Flag Comment Posted by jddc on August 05, 2008 at 9:30 am

It seems to me that we are always asking the goverment to do something for us it is real simple if you do not like to be around smoke do not go there, We are not a communist country and this is just another
way the goverment controls our lives. If i do not want to go some were that lets people smoke I have chose i am not going to going to let the goverment make my mine up. I think people are forgetting this is a free country and the more we let the goverment control our lives the more dependent we become on them hell they already control out paychecks just look at your next time and see what we are paying to live in this country so people let the business owners alone and let them make a living the way they want to. Yes i am a none smoker but it is my chose not anyones else’s and if i like the restaurant and it is not smoke free i still have the chose to go in or stay out.

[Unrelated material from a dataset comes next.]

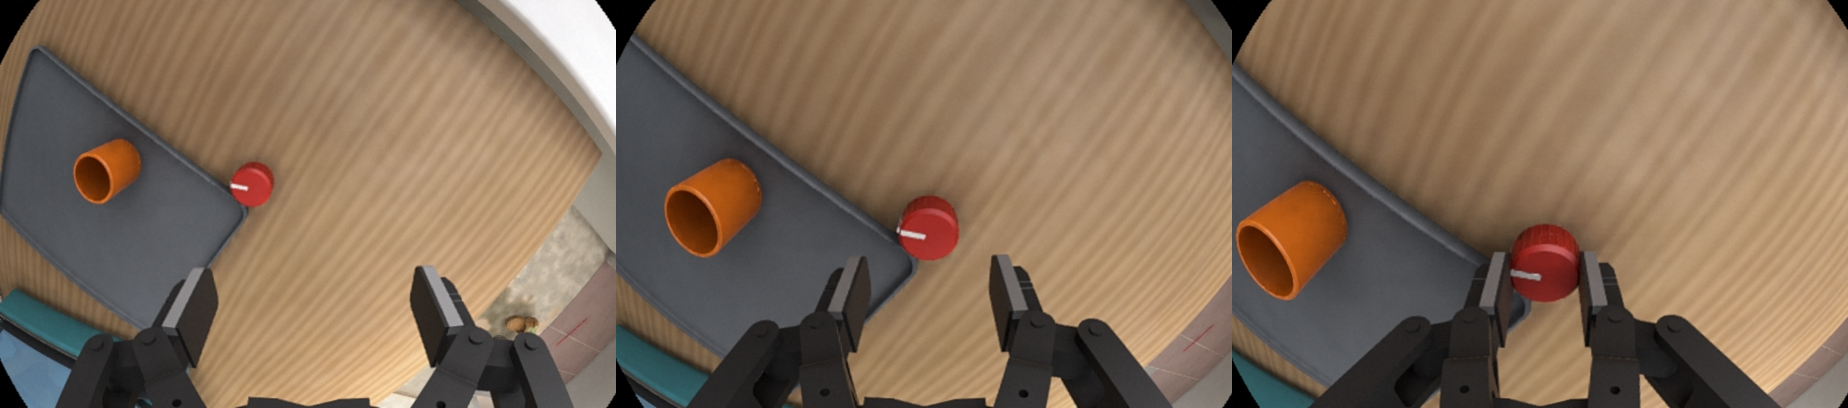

Flag Comment Posted by michaelthins on August 05, 2008 at 6:35 am

If people were really interested in being smoke free, it seems the best thing is to do away with the smoking tobacco. You know the government takes off the market dangerous tiys, drugs and other items, which they should that is not the arguement here, so why not do away with tobacco all together there are more health issues here than a drug that a few people take. Tobacco has drugs in it just like any other man made drug, but the only warning is “ this product may cause cancer” it doesn’t spell out all the other side effects like other drugs have to carry on them. I get a prescrition and it has ten pages of side effects, maybe with every pack of cigarettes they need to have the same notice of side effects. I use to manage a restuarant in Dothan in a corner we had enough room for about 12 customers to sit in a smoking section. I applaud this lady for taking a stand, when I go out to eat I want to taste my food not some ones cigarette and I do not go to places that allow smoking.